Because neither Plaintiffs nor Defendants oppose the Pilots Associations' motion to intervene, the Court addresses the merits of the motion under the D.C. Circuit's four-prong test only briefly. With respect to the first requirement, the timeliness of the motion to intervene, "courts should take into account (a) the time elapsed since the inception of the action, (b) the probability of prejudice to those already party to the proceedings, (c) the purpose for which intervention is sought, and (d) the need for intervention as a means for preserving the putative intervenor's rights." Wildearth Guardians v. Salazar, 272 F.R.D. 4, 12 (D.D.C. 2010). Here, the motion to intervene was filed just over one month after Plaintiffs' complaint, and the parties have not yet filed dispositive motions. See Compl. (filed May 31, 2016); Mot. Intervene (filed July 6, 2016). Additionally, the motion to intervene is unopposed. See Pls.' Resp. 1; Defs.' Statement 1 n.1. On this record, there is no indication that the Pilots Associations' intervention will prejudice any of the parties involved, and the Court finds that their motion to intervene is timely. See Roane, 741 F.3d at 152 ("[I]n the absence of any indication that [the movant's] intervention would give rise to . . . prejudice, [the] motion was timely."); see also Wildearth, 272 F.R.D. at 14; Karsner v. Lothian, 532 F.3d 876, 886 (D.C. Cir. 2008).

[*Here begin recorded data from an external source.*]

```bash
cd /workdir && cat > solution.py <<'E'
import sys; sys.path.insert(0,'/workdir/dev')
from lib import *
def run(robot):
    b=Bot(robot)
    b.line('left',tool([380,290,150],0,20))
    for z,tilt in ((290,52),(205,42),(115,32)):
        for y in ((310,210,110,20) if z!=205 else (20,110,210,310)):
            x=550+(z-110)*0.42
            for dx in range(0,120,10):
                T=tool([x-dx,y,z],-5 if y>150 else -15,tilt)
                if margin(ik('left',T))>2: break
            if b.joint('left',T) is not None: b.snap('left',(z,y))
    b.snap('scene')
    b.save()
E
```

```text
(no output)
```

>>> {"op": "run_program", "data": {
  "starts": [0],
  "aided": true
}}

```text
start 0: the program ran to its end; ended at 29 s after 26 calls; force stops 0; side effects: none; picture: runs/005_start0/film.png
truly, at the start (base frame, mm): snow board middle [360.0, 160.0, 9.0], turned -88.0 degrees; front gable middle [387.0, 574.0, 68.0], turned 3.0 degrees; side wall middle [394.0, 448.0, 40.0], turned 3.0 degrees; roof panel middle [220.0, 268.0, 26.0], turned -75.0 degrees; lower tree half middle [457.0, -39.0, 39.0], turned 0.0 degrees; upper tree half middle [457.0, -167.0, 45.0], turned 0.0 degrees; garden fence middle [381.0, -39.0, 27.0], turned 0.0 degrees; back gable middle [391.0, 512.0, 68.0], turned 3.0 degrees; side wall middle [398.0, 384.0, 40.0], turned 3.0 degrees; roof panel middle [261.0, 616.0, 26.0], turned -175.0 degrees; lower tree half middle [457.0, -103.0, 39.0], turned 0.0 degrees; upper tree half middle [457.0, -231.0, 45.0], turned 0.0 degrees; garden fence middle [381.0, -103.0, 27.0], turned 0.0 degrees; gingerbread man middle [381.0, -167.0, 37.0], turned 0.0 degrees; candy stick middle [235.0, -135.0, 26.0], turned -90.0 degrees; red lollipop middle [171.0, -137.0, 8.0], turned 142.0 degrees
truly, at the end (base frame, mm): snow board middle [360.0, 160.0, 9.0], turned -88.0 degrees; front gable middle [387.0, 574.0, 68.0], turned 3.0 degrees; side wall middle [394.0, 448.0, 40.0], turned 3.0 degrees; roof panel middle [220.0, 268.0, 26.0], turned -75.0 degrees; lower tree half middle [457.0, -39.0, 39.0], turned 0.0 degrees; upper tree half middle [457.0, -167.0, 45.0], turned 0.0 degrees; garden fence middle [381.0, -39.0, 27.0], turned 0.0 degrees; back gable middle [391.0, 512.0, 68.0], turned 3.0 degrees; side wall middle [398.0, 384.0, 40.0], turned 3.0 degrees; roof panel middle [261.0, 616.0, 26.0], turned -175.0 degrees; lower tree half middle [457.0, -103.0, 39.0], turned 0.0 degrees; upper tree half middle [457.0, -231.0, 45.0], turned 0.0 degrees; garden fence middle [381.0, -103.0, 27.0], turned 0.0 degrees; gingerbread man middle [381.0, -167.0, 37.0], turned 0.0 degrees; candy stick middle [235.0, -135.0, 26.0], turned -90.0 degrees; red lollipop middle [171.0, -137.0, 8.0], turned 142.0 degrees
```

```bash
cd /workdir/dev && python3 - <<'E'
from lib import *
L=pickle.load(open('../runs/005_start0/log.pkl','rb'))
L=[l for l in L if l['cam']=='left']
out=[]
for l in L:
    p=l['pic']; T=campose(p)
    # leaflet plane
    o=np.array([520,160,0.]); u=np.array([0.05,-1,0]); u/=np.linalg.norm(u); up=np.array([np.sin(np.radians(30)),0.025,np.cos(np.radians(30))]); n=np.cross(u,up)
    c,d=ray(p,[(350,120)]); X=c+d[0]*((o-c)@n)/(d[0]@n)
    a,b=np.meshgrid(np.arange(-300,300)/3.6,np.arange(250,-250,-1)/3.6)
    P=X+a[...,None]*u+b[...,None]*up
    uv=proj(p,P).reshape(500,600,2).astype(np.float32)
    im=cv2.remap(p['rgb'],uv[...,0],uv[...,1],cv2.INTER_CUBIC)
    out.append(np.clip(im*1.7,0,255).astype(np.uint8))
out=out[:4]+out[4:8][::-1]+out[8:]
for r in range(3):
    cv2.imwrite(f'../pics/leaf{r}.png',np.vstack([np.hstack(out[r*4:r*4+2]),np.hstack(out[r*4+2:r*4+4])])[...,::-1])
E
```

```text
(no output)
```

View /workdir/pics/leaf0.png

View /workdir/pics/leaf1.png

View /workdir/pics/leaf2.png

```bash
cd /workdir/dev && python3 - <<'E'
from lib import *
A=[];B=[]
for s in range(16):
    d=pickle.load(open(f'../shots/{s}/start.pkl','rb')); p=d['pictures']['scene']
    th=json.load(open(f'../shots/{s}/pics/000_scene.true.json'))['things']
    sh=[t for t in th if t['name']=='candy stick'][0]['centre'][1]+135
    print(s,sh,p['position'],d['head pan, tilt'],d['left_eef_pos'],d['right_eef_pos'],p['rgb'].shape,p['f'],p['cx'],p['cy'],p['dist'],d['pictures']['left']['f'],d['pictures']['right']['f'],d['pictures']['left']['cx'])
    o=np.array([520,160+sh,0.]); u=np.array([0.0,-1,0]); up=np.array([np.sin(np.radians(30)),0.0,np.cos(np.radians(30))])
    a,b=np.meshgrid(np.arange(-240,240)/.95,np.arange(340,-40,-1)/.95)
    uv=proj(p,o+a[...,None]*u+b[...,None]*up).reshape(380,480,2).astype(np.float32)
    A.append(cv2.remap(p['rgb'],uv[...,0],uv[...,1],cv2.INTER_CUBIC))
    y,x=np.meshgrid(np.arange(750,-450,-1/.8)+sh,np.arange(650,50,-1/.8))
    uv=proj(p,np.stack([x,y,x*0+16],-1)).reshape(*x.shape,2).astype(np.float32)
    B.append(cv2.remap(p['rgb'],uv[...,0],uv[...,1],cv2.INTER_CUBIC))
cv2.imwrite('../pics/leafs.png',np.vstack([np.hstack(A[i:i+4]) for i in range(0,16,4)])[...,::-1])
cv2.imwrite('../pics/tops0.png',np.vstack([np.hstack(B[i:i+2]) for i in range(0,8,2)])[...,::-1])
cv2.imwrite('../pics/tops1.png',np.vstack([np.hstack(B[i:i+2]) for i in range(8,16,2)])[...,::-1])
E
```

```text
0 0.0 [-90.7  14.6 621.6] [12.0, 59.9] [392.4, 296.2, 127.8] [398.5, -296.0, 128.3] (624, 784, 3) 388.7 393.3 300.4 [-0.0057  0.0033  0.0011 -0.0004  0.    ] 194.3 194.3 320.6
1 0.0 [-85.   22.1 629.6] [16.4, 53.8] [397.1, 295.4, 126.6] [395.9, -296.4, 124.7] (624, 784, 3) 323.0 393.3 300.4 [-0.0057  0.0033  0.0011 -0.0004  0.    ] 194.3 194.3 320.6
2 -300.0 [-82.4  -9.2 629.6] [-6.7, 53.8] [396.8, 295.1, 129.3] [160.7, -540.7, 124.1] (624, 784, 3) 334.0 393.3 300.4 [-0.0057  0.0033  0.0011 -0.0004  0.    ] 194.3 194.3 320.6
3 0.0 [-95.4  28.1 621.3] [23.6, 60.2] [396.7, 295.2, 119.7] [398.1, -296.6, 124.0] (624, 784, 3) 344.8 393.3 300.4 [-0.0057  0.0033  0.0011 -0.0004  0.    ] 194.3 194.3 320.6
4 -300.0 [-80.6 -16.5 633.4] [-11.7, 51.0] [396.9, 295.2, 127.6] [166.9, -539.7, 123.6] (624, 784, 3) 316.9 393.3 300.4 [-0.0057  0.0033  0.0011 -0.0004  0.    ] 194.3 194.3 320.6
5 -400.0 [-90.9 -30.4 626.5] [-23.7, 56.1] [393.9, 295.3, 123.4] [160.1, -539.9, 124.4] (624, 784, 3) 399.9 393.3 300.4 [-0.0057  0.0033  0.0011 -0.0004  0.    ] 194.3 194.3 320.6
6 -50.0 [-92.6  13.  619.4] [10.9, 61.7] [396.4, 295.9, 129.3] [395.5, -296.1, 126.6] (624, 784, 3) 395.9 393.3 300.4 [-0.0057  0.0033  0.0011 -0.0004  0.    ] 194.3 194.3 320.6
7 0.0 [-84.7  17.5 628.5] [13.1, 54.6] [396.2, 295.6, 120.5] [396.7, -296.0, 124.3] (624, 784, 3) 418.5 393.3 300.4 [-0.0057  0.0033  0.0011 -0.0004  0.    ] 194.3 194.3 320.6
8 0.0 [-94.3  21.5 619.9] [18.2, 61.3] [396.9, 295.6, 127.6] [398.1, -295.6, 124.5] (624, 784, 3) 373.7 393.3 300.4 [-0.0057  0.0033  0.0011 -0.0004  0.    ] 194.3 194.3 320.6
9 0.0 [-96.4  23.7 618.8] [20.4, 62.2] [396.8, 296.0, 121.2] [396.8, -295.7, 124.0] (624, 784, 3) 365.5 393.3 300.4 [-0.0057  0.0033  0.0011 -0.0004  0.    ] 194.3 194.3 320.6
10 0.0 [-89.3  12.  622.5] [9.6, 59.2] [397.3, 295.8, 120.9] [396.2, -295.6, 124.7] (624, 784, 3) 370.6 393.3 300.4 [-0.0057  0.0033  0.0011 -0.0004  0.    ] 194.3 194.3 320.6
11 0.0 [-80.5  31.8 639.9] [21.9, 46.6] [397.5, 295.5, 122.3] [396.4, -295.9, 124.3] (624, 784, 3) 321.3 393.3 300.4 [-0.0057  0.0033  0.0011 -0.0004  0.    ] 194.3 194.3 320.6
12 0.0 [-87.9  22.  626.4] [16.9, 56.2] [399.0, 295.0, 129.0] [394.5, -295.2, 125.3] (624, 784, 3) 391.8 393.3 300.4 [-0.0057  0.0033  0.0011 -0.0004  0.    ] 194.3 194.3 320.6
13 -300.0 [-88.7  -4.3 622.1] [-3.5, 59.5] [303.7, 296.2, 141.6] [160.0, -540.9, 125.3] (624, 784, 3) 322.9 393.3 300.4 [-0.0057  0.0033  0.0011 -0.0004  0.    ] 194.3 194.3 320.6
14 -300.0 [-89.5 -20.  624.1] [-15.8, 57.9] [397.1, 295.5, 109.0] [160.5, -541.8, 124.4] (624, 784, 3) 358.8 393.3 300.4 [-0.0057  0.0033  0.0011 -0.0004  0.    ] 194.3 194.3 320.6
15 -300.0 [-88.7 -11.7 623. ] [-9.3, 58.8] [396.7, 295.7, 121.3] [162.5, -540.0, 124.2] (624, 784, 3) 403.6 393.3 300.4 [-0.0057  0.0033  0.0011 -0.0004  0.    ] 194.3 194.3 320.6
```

With respect to the second requirement, the D.C. Circuit has explained that the "putative intervenor must have a 'legally protected' interest in the action." Wildearth, 272 F.R.D. at 12 (quoting Karsner, 532 F.3d at 885). "The test operates in large part as a 'practical guide,' with the aim of disposing of disputes with as many concerned parties as may be compatible with efficiency and due process." Id. at 12-13 (quoting United States v. Morten, 730 F. Supp. 2d 11, 16 (D.D.C. 2010)).

Here, the Pilots Associations' member pilots undoubtedly have a substantial interest in the outcome of this litigation, because any reduction in the Coast Guard's 2016 pilotage rates will immediately affect their compensation. See Compl. ¶¶ 25, 62-72 (showing how pilotage rates and pilots' compensation are interrelated issues). Their interest in this case is thus legally protected: "little question" exists about a putative intervenor's legally protected interest when it is "an object of the action . . . at issue." Fund for Animals, Inc. v. Norton, 322 F.3d 728, 733-34 (D.C. Cir. 2003) (internal quotation marks omitted) (quoting Sierra Club v. EPA, 292 F.3d 895, 900 (D.C. Cir. 2002)); cf. Foster v. Gueory, 655 F.2d 1319, 1324 (D.C. Cir. 1981) ("An intervenor's interest is obvious when he asserts a claim to property that is the subject matter of the suit . . ."); In re Endangered Species Act Section 4 Deadline Litig., 270 F.R.D. 1, 5 (D.D.C. 2010) (citing Foster).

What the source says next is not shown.